Chile, país sin soberanía
Chile surgió al impulso de un sector del pueblo consciente y valeroso luchando por su soberanía política. La guerra por la Independencia, con sus triunfos y derrotas, forjaron su gloria. Muchos de aquellos hombres y mujeres estuvieron dispuestos hasta dar su vida en la lucha contra una monarquía en decadencia, que hizo del abuso de la gente y la explotación de nuestras riquezas una política de Estado. Pero el objetivo de construir un país libre y digno traía consigo un desafío superior a la batalla por el control del territorio, ya que implicaba el ejercicio soberano del manejo económico de los recursos y regular las condiciones de vida de la población. Ese era el legado. Romper con la metrópolis e iniciar el camino del desarrollo propio. La historia nos demostraría lamentablemente que la concepción de soberanía política y económica, salvo trágicas excepciones, fue desechada por los gobiernos de turno hasta el día de hoy.

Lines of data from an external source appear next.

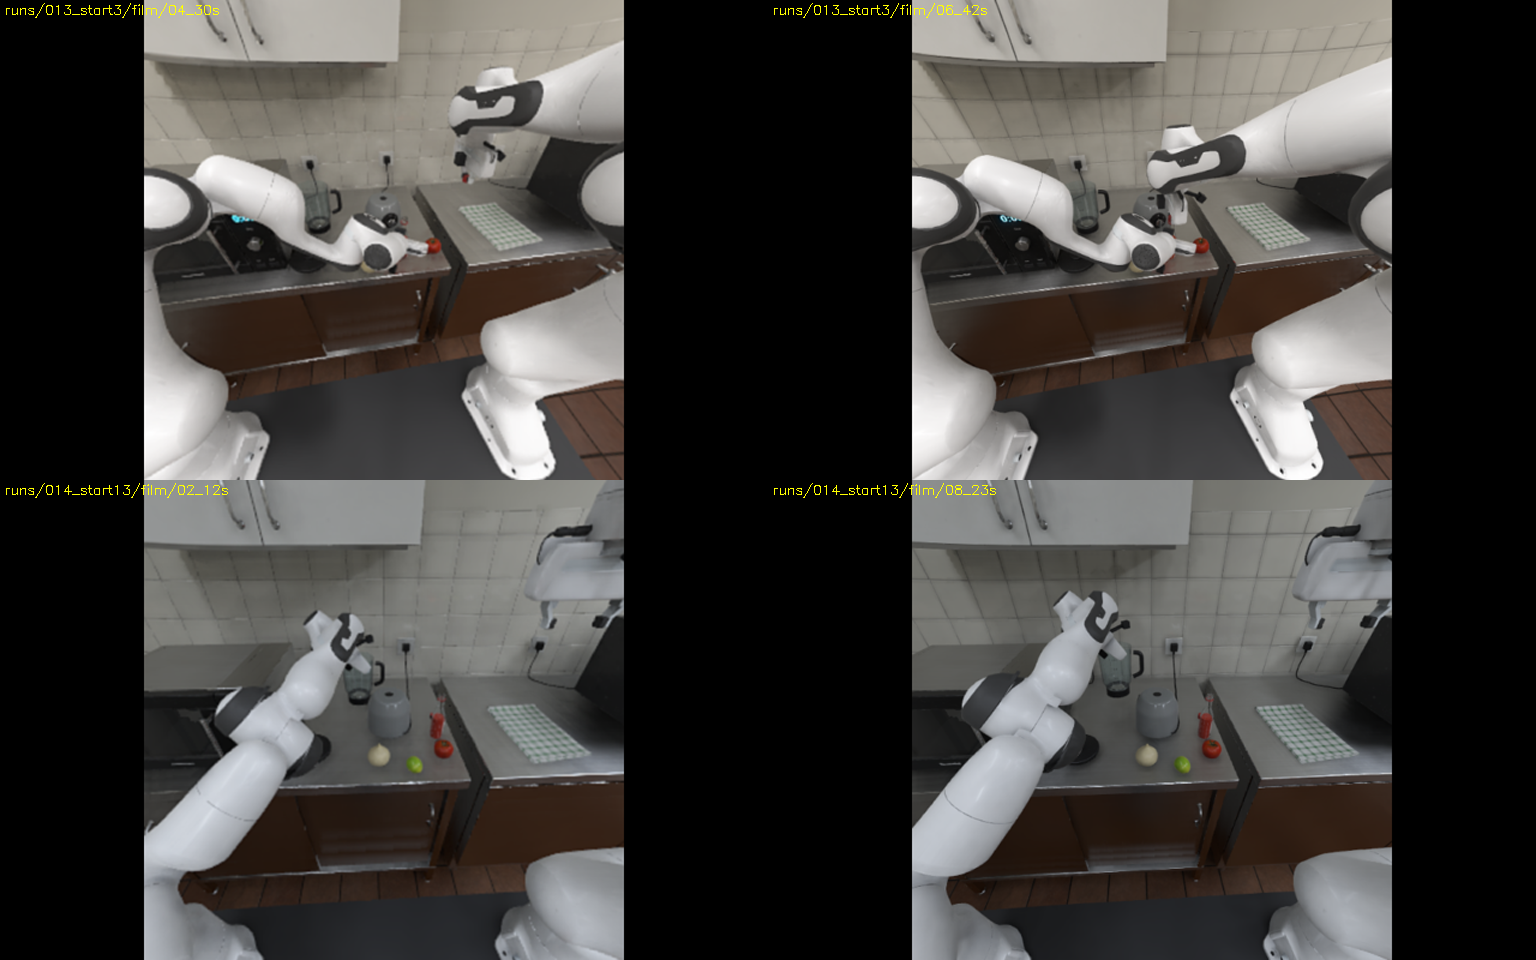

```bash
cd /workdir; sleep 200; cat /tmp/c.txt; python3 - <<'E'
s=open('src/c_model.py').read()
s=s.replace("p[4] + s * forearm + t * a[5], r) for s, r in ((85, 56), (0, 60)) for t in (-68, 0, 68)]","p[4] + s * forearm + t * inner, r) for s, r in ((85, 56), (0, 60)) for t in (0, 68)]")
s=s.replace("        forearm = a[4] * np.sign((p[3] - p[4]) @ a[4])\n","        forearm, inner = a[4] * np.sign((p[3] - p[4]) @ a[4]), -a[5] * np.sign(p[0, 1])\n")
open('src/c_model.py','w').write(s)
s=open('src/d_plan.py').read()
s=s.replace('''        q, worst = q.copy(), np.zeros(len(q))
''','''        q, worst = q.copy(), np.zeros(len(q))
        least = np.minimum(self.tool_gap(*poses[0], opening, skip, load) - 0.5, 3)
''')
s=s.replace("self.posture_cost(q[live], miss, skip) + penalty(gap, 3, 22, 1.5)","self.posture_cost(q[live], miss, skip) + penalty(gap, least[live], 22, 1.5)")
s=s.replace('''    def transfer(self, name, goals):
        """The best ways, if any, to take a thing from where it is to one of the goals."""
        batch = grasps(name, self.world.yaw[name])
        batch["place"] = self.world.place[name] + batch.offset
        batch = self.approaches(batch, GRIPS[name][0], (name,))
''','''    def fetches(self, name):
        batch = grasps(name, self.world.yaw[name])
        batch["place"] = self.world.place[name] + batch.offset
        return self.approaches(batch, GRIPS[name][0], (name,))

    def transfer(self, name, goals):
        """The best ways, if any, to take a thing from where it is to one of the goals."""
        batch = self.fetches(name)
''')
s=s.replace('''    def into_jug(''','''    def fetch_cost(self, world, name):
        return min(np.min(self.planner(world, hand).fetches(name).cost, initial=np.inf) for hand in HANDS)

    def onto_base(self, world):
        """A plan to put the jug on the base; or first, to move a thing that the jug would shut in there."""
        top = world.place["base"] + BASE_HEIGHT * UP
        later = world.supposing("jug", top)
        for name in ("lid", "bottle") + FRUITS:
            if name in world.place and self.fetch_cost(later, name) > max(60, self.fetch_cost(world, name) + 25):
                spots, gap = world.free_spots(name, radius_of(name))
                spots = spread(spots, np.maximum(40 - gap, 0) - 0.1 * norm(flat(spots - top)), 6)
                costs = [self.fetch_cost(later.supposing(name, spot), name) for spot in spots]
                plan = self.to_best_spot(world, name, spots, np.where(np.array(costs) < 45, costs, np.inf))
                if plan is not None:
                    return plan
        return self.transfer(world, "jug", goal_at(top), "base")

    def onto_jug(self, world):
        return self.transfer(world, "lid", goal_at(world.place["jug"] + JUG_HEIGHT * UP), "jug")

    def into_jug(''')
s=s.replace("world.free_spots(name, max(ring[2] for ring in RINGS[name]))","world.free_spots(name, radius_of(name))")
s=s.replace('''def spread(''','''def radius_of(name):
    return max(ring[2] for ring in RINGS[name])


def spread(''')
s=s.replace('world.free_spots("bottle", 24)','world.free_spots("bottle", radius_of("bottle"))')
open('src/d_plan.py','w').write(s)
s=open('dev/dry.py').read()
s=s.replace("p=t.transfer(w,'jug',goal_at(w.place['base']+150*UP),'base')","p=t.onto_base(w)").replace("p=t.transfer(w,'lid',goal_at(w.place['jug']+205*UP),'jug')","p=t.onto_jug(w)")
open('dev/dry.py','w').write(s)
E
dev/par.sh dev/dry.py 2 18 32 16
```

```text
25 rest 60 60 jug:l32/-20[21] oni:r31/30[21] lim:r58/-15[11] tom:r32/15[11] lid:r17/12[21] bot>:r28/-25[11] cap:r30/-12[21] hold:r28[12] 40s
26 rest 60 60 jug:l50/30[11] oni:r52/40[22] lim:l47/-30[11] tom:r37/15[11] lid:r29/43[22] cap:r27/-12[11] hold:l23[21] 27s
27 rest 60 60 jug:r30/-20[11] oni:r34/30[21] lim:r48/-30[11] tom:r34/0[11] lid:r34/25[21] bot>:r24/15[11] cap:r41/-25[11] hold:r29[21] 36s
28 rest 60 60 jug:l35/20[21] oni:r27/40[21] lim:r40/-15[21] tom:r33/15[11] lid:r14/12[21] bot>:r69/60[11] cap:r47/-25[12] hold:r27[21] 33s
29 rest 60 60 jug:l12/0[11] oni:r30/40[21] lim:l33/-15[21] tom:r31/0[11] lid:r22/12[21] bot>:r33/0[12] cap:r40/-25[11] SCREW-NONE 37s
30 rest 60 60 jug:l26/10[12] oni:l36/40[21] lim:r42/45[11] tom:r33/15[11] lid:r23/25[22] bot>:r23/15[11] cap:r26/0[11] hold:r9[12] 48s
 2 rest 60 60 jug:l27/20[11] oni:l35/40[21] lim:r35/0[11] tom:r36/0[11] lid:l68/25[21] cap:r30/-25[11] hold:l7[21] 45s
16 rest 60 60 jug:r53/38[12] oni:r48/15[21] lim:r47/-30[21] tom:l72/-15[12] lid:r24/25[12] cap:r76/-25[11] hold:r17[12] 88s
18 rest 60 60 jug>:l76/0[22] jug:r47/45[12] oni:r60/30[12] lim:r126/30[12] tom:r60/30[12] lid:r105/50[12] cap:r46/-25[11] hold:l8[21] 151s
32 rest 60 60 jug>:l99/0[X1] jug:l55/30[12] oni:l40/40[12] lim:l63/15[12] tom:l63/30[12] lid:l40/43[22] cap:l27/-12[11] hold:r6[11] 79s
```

Las pugnas sociales de dos siglos, entre una mayoría que busca un mejor reparto de la riqueza y una vida digna con aquellos sectores minoritarios que se aferran a la herencia de los privilegios, nos muestra que tampoco la soberanía popular es un logro. Las incesantes luchas del pueblo se han estrellado contra el frontón del poder económico y político en manos de una clase social que se reproduce a sí misma. Ello ha traído como consecuencia que el concepto de soberanía –a todo nivel– hoy sea un valor en desuso y enajena los atributos de libertad e igualdad primarios, lo que se muestra de forma categórica en el Chile actual.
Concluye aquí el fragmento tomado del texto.